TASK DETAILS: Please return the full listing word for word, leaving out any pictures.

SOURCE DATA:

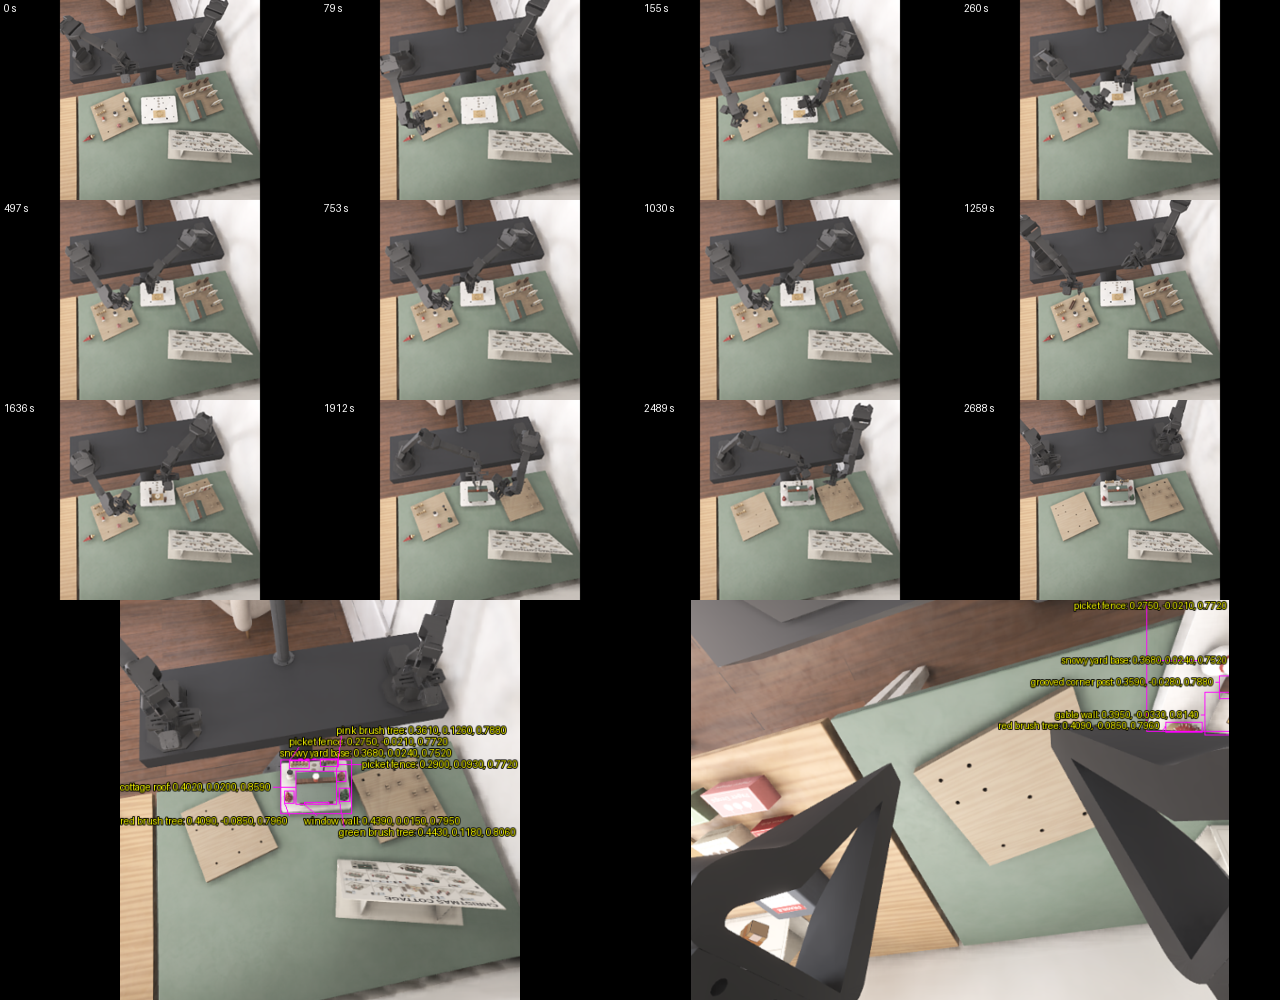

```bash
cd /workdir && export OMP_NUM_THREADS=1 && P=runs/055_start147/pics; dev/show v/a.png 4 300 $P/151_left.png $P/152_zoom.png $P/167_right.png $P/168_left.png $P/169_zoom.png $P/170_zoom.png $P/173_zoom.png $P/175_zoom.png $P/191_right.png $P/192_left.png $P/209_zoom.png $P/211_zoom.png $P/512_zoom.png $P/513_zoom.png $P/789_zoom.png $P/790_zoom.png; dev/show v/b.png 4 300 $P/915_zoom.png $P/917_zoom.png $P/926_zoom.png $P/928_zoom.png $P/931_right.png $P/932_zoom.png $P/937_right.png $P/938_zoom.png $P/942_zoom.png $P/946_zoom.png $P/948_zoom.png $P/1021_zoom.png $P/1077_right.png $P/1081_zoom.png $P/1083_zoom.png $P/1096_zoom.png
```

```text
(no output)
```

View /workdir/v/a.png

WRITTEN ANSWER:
```bash
cd /workdir && export OMP_NUM_THREADS=1 && P=runs/055_start147/pics; dev/show v/a.png 4 300 $P/151_left.png $P/152_zoom.png $P/167_right.png $P/168_left.png $P/169_zoom.png $P/170_zoom.png $P/173_zoom.png $P/175_zoom.png $P/191_right.png $P/192_left.png $P/209_zoom.png $P/211_zoom.png $P/512_zoom.png $P/513_zoom.png $P/789_zoom.png $P/790_zoom.png; dev/show v/b.png 4 300 $P/915_zoom.png $P/917_zoom.png $P/926_zoom.png $P/928_zoom.png $P/931_right.png $P/932_zoom.png $P/937_right.png $P/938_zoom.png $P/942_zoom.png $P/946_zoom.png $P/948_zoom.png $P/1021_zoom.png $P/1077_right.png $P/1081_zoom.png $P/1083_zoom.png $P/1096_zoom.png
```

```text
(no output)
```

View /workdir/v/a.png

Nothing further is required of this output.